Most people will assume that this reaction is unfavorable and means that the cleaner living food meals don’t agree with their system. But this is not the case. The all-raw hydrating substances are just having a chemical reaction as they meet and help eliminate the acidic waste. This is why many people think that raw foods don’t agree with them when, in fact, it’s a temporary state of awakening the old matter in the intestine. The only way to help clean out the waste is to introduce these ultra-clean living foods (think of them like soap for the intestine), allow them to awaken and magnetize the waste, and then eliminate the awakened waste from the bowel. (You never want to awaken and then fail to release, as all great scientists know!)

If you understand these principles, you can use this knowledge to play with your food choices. For example, I love my goat cheese and dark chocolate, and I’ll enjoy them for several days in a row (with a raw salad and maybe some steamed veggies, but only after I’ve had my green lemonade that day)! I know that the cheese and chocolate, while not heinous, are imperfect, but I enjoy them. I also enjoy my all-raw meals. Currently, my favorite meal is to start with some just-in-season Honeycrisp apples, followed by a raw green salad with lemon and stevia, followed by my ultra-favorite banana-carob-alfalfa-sprout “milk shake” topped with shredded coconut.

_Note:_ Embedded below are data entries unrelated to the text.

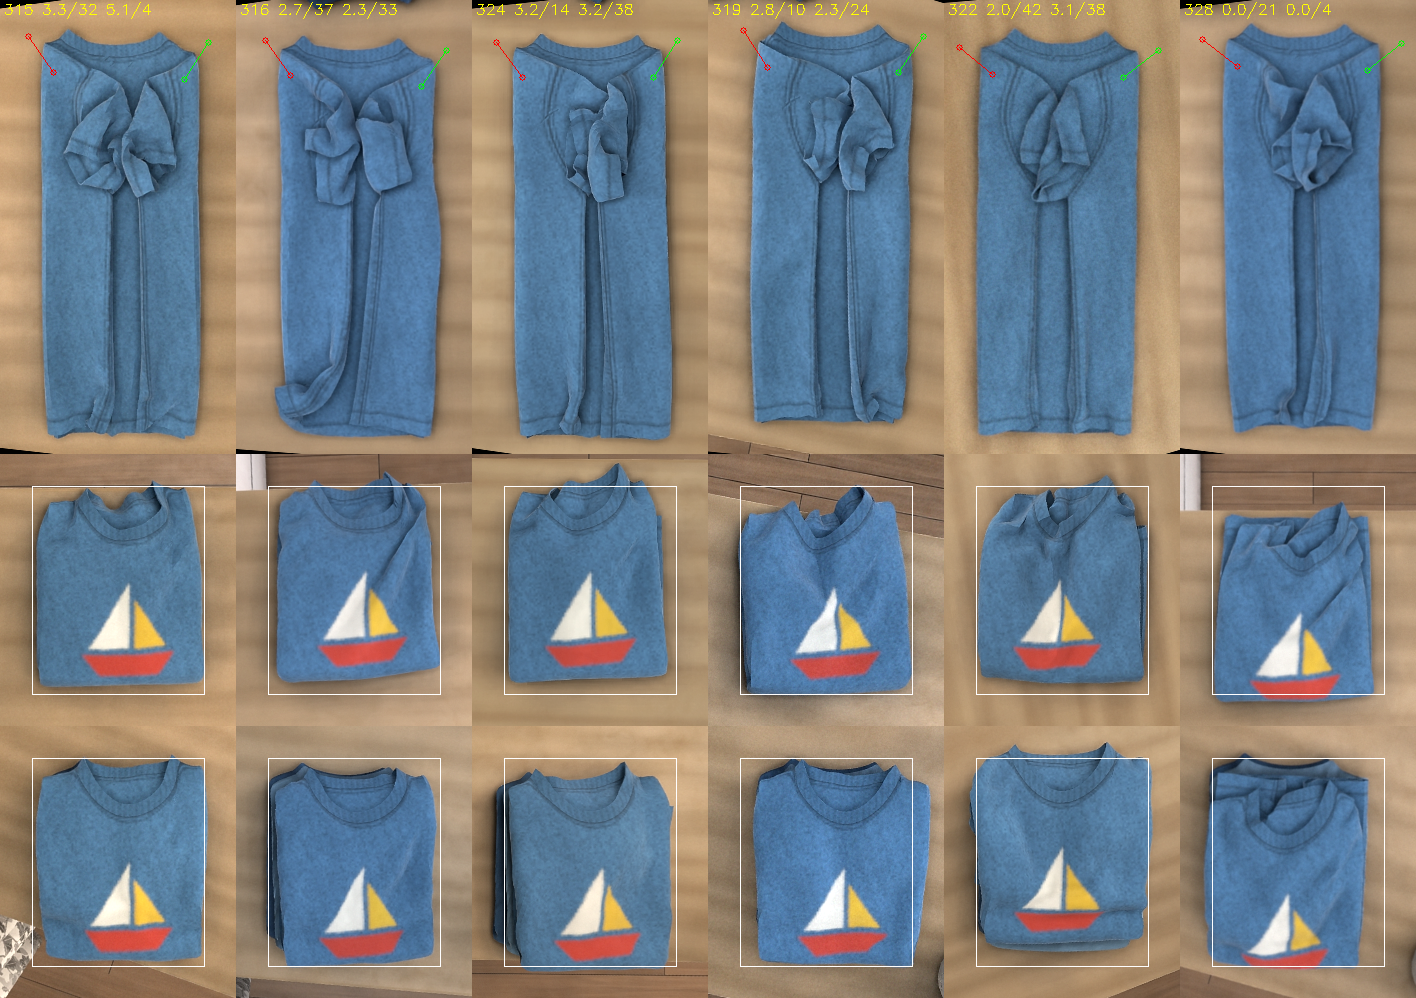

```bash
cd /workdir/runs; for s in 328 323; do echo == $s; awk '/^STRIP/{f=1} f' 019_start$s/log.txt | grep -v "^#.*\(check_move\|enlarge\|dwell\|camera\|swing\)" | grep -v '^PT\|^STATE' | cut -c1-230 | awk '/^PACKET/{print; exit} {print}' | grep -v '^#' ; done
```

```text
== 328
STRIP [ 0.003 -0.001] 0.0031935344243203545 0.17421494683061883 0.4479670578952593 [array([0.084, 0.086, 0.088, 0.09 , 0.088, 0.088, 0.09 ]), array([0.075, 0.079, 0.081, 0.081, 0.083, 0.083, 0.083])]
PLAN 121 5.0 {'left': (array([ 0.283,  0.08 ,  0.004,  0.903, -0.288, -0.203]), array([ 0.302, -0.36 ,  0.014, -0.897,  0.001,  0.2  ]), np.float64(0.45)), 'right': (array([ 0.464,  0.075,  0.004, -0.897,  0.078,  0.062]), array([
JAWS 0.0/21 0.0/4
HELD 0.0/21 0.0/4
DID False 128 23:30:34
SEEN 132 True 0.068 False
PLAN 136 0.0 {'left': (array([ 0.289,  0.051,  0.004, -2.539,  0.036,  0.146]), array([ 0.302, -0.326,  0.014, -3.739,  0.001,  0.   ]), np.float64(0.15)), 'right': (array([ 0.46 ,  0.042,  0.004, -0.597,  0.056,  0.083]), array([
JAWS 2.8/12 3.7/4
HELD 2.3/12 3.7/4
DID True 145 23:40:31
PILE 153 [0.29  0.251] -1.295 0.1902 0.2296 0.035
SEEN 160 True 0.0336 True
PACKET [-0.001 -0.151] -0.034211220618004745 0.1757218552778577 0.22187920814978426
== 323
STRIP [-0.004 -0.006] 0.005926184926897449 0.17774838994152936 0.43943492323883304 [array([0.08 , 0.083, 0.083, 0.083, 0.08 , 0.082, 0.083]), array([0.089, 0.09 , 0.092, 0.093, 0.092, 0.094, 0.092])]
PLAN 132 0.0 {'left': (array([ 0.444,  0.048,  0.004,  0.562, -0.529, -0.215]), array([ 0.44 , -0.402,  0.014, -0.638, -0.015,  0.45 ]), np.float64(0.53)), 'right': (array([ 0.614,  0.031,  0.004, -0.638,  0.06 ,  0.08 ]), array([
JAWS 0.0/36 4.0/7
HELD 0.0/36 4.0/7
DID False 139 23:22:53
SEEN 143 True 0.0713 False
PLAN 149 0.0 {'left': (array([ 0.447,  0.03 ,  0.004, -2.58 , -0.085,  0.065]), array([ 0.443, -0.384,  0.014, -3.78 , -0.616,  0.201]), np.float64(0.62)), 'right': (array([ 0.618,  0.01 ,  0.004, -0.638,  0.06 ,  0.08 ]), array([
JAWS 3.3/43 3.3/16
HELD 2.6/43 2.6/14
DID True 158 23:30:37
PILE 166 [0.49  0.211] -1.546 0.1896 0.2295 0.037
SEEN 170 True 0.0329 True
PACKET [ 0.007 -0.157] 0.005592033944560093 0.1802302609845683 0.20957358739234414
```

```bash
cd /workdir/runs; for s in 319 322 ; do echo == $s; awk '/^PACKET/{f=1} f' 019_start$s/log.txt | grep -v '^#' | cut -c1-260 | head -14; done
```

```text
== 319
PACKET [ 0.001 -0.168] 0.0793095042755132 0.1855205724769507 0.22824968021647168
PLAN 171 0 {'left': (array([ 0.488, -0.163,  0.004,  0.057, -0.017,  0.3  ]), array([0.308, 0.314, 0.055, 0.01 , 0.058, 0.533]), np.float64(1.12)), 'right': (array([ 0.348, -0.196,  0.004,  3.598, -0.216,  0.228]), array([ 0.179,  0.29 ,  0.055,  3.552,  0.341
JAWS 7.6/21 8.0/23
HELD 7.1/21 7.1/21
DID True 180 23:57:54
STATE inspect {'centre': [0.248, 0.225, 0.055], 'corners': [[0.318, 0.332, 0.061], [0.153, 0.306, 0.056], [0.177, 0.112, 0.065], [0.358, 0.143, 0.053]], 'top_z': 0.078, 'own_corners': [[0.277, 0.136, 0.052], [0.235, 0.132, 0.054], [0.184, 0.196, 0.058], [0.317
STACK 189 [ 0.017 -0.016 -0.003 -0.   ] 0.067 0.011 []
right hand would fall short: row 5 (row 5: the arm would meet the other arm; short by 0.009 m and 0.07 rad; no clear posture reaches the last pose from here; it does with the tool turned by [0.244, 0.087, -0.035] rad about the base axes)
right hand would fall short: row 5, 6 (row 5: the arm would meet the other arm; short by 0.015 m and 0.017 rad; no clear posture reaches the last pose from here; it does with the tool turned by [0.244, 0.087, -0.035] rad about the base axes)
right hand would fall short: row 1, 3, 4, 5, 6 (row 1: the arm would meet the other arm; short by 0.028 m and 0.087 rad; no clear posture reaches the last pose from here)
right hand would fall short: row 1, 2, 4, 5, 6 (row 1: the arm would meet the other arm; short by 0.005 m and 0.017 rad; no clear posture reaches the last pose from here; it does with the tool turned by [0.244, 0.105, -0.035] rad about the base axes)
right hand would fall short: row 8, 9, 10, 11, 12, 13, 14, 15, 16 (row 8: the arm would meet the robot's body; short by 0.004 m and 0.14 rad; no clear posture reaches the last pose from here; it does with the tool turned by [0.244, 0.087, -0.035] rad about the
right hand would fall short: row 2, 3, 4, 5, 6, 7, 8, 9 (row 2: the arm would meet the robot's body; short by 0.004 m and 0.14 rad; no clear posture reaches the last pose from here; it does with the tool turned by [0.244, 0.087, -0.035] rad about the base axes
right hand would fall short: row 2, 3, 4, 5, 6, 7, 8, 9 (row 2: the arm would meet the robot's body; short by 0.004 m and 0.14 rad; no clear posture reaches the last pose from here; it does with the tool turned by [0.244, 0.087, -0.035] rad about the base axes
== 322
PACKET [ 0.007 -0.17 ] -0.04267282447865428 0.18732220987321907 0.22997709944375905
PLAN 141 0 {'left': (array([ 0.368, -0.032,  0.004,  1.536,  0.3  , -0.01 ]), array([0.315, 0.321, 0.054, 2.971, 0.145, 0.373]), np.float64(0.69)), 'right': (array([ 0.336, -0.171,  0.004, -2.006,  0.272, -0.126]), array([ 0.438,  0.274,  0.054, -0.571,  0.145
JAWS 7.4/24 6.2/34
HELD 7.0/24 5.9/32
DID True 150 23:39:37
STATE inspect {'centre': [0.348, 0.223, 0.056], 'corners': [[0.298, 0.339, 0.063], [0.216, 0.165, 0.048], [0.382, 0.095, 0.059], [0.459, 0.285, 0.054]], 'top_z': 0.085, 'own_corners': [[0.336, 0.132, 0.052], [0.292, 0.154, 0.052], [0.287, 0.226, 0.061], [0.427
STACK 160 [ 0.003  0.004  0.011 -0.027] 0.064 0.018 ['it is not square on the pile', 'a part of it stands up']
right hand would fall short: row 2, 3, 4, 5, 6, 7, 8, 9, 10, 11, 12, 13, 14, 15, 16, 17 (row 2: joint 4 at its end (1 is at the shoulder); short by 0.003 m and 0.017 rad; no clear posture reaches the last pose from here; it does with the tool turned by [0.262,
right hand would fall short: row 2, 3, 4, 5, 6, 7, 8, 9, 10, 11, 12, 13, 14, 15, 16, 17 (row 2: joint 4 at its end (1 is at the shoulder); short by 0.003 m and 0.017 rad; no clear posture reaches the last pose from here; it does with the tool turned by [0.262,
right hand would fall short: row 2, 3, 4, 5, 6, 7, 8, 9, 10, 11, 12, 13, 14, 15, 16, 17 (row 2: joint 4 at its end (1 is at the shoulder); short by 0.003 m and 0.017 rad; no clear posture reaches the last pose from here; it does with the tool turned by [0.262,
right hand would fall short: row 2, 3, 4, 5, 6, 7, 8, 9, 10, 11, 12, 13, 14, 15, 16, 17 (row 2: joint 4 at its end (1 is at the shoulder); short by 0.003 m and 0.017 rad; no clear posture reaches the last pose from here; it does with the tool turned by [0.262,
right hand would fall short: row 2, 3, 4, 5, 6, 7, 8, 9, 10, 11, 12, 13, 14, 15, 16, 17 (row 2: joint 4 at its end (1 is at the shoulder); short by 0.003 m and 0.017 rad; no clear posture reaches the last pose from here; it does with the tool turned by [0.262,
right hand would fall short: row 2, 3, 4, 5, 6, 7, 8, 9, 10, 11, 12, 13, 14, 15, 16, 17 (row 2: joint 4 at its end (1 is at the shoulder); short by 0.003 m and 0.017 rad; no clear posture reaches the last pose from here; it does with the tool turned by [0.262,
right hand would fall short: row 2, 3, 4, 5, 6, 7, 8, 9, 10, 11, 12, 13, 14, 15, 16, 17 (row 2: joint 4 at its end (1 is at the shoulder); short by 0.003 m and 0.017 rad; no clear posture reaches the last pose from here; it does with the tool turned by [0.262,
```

This all-raw meal is going to create a bit of temporary expansion in my system when it hits the residue of anything impure (like the cheese and chocolate that didn’t fully leave; only water-containing fruits and vegetables, their juices, and young coconuts fully leave the body, and even that only occurs in a clean, microbially sound intestine). But am I going to freak out because of it? NO! I’m expecting it and using it as a “cleanup tool”—a tasty one at that! I’m doing it on purpose. I’m a scientist and I know exactly what I am doing in my intestinal petri dish. When the water-containing living-foods meal awakens anything sticky or acidic in the intestine, it hydrates it, magnetizes it up and out of the tissues, and carries it out of the body. Therefore, as soon as it leaves with the next morning’s bowel movement, I am better off, despite that temporary expansion.

Isn’t that cool?!

So let’s all keep our science caps on and consider the chemical reactions and the laws of motion as we make our meal choices. This way, we can use food and our food preferences as tools for our health, while understanding the various reactions occurring in the body. It’s really fun getting to know your body in this new way.